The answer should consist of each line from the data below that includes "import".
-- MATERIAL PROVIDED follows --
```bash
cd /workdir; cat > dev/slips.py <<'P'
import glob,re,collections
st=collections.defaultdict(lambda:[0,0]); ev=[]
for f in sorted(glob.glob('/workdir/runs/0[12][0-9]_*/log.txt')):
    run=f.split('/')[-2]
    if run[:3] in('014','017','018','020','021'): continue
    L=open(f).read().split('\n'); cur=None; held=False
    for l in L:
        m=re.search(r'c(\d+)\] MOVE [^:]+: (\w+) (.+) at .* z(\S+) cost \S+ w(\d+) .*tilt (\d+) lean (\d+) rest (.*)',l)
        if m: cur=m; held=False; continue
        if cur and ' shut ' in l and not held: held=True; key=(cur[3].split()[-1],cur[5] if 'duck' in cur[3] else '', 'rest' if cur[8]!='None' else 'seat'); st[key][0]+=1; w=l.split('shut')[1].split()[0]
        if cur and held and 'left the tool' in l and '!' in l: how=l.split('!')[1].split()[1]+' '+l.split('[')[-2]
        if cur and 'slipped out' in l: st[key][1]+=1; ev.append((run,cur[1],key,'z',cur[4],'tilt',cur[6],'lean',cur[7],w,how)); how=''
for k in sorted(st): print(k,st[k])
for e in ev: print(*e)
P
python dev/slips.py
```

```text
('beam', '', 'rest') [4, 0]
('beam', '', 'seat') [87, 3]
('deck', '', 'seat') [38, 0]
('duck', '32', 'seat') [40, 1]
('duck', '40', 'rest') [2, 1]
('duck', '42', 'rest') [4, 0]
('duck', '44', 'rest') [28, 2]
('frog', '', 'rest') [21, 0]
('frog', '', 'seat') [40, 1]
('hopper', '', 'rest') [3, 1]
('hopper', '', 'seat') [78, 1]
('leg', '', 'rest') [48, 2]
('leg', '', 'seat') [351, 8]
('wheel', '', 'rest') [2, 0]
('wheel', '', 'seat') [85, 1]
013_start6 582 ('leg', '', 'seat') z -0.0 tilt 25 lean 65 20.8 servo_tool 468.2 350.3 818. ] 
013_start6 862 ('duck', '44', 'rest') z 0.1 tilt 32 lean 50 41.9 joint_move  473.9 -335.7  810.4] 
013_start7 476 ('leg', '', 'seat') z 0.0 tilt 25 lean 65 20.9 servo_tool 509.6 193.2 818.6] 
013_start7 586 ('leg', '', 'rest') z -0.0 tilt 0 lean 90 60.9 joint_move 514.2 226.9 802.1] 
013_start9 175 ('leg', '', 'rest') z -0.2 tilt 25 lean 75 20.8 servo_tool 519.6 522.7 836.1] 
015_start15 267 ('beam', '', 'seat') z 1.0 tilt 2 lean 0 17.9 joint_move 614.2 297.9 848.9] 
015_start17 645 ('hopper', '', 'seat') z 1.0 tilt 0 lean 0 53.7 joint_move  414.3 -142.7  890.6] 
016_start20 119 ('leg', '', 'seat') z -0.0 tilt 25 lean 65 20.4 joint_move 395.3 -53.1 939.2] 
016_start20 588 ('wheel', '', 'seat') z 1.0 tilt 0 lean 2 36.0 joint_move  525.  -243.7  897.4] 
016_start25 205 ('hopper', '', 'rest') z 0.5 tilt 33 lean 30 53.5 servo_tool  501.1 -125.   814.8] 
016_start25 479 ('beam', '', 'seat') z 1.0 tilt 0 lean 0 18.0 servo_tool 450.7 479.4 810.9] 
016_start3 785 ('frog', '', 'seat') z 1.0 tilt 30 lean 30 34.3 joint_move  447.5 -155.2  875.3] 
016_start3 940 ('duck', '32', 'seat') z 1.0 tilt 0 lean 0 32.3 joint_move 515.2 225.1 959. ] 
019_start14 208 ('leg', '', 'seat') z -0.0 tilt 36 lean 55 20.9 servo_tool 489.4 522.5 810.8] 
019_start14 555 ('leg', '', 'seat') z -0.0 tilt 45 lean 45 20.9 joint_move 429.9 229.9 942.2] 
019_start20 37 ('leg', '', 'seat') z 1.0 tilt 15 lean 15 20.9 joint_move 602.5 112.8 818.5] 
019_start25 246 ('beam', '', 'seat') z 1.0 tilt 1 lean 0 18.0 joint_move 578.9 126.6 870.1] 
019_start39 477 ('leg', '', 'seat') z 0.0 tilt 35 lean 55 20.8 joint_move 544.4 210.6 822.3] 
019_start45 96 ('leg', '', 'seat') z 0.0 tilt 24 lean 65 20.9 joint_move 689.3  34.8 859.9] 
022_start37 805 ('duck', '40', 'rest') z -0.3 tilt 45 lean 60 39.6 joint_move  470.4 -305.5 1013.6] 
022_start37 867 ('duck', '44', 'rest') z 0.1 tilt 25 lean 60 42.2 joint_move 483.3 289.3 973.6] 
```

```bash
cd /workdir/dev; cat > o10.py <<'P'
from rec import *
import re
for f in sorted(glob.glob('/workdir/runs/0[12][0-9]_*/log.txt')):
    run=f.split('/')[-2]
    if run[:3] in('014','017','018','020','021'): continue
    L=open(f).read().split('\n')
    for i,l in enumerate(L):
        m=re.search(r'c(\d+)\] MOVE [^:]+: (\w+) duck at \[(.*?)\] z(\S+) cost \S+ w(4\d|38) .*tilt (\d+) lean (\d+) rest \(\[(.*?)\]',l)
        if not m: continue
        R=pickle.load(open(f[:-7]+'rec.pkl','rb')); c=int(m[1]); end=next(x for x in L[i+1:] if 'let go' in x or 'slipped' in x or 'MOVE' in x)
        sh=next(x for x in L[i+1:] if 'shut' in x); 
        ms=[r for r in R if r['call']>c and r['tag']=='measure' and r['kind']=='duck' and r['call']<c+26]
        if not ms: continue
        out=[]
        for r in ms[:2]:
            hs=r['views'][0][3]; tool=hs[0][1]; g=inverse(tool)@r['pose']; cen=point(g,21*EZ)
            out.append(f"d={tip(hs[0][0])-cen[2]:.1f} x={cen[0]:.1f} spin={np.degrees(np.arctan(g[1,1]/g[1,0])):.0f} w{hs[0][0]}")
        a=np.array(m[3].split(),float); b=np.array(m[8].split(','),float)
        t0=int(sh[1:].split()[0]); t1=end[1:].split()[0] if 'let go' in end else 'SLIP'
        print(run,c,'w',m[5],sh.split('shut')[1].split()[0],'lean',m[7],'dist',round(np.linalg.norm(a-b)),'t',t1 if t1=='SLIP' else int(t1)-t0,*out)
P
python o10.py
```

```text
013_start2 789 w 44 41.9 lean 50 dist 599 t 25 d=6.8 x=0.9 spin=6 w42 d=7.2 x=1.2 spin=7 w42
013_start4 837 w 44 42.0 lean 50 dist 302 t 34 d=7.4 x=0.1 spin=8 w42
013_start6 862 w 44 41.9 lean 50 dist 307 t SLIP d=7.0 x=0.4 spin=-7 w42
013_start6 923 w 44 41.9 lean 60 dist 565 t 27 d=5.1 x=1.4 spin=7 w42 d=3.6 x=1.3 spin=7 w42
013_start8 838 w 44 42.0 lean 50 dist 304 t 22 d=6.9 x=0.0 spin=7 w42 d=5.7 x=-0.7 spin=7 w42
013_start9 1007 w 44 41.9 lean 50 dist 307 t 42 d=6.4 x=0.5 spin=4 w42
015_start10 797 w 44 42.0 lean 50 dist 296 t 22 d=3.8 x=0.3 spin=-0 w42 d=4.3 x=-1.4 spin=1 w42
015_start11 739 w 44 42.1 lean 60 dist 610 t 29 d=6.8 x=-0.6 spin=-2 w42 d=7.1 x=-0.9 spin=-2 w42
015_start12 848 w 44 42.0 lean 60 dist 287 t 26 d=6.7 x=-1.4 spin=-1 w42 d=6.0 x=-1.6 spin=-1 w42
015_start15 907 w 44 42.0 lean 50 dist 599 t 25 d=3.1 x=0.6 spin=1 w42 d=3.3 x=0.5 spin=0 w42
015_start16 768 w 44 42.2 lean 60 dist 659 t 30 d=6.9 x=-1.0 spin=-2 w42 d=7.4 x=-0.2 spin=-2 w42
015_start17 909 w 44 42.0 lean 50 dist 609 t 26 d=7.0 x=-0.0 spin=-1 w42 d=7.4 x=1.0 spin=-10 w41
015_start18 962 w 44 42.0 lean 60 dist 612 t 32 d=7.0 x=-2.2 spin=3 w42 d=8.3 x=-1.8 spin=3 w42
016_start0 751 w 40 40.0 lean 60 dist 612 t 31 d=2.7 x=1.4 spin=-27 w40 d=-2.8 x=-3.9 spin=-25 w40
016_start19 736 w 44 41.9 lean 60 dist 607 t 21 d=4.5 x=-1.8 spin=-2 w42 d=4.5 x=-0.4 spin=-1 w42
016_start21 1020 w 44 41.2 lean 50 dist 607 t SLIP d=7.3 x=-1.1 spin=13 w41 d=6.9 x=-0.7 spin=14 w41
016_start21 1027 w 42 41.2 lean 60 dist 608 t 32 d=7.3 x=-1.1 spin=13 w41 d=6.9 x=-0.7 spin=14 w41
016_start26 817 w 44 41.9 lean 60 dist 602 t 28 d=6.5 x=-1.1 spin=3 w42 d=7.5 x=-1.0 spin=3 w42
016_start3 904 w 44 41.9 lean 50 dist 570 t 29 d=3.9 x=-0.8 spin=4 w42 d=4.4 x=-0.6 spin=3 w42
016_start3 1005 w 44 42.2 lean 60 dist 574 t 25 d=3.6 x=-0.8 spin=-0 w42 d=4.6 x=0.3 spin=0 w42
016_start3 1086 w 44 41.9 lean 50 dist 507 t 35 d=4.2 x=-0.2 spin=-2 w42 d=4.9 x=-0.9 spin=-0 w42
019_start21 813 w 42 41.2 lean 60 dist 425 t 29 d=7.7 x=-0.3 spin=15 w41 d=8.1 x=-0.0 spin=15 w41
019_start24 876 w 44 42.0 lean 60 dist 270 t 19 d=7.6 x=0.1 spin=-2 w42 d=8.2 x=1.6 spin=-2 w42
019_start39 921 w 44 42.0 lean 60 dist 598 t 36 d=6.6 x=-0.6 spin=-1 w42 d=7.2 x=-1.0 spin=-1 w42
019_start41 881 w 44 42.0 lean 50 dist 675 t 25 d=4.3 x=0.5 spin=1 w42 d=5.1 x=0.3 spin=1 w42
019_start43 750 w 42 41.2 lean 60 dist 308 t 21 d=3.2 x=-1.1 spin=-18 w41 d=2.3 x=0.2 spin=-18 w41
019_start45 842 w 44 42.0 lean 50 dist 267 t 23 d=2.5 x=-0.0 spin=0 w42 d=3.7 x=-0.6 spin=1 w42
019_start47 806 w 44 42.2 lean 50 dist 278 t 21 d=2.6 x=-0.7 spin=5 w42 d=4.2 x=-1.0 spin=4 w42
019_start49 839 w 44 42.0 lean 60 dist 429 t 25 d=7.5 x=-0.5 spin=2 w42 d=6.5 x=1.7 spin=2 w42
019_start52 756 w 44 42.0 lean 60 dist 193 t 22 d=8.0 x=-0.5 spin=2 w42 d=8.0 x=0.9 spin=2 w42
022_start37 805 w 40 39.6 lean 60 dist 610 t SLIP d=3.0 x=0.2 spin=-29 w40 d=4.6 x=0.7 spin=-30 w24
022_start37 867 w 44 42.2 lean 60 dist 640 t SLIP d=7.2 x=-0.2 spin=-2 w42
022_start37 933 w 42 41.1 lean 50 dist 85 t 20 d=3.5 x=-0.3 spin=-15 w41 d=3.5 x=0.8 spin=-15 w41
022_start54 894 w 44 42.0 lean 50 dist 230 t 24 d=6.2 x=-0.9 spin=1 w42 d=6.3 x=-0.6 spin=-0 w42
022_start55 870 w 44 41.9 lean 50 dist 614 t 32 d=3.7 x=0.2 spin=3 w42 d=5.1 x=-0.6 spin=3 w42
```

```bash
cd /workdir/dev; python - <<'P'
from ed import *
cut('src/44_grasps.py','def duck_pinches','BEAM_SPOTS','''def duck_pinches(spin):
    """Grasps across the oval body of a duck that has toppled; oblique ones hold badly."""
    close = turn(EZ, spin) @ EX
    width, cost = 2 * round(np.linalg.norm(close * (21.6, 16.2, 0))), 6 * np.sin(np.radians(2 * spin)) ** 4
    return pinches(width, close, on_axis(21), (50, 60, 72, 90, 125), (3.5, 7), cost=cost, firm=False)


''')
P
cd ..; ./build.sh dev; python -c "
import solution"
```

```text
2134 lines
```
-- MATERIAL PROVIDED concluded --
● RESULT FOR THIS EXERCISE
import glob,re,collections
from rec import *
import re
from ed import *
import solution"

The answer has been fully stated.